Friday, October 10, 2008 | Modified: Tuesday, October 14, 2008
Mark Bowen | Courier
Chong Ahn considers himself a scholar, not a businessman. And yet his ability to figure out what might sell has him about to open a nearly 8,000-square-foot manufacturing facility in Forest Park.
“Even if I have wonderful technology, if I think of it as ‘my baby,’ that’s no good,” said Ahn, whose work at the University of Cincinnati, focusing on handheld, “lab-on-a-chip” clinical diagnostics technology, has led to eight patents. “You can’t push the technology to the market. You have to have market-driven technology.”
UC researchers have plenty of creativity when it comes to science, engineering and medicine. In difficult economic times, however, what they and the university might need more of is the kind of business ingenuity that Ahn, director of UC’s MicroSystems and BioMEMS Lab and president of Siloam Biosciences Inc., has developed.
Budget cuts in the university’s technology transfer office mean that it can’t file for as many patents as in years past – and researchers increasingly will have to look outside the university for help getting ideas protected and, eventually, onto the market.
The office’s budget has decreased to $1 million in 2008 from $1.4 million in 2006 amid broader budget cuts at the university.
In the same period, the number of patent applications has dropped to 43 from 73. Eight patents were issued in 2008, compared with 13 in 2007 and 11 the year before.
“We have to be very judicious in what we patent,” said Sandra Degen, vice president for research at UC. “There are different avenues than, ‘We’re UC, and we’ll patent it and it’ll be ours.’ Universities are going toward more partnerships. It’s a national discussion, and I think it’s a trend that’s here to stay.”
It costs $10,000 to $20,000 to start a patent application, she said. The process averages about four years.
So the university has to focus its money on technologies that seem most marketable. And if a company is interested enough in an idea to get involved with the research in the patenting phase, that might bode well for its commercial prospects.
“We need to be better at marketing the areas where we excel,” Degen said, “so the companies will know to come to us.”

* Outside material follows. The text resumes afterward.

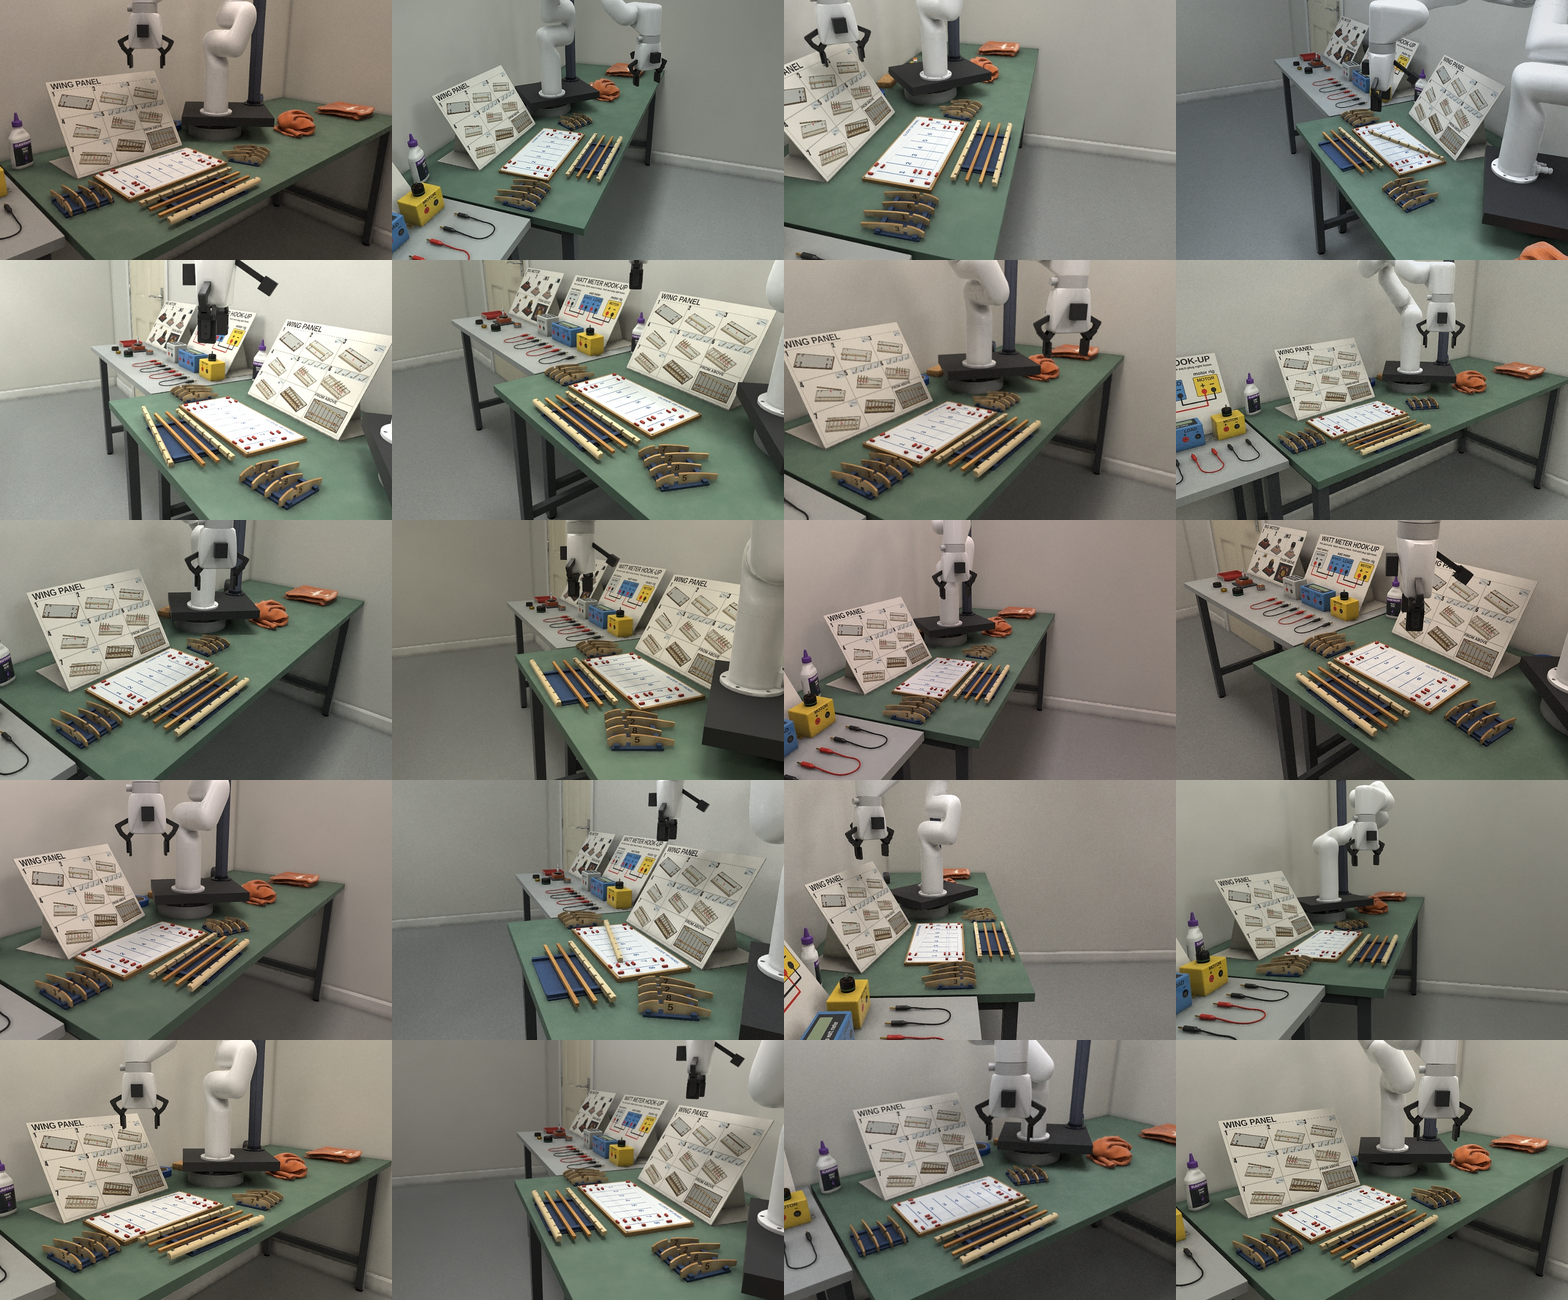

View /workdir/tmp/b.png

An example of the kind of cooperation UC needs to foster, Degen said, is its partnership, announced in March, with Cincinnati-based Ethicon Endo-Surgery. A three-year, multimillion-dollar commitment from the medical device company is supporting UC researchers and Ethicon Endo-Surgery engineers working to find treatments for obesity and related conditions, including diabetes.
For those discoveries that UC decides not to patent, the university plans to start selling the ideas back to the faculty members who came up with them – probably in exchange for a small percentage of any royalties they might eventually generate.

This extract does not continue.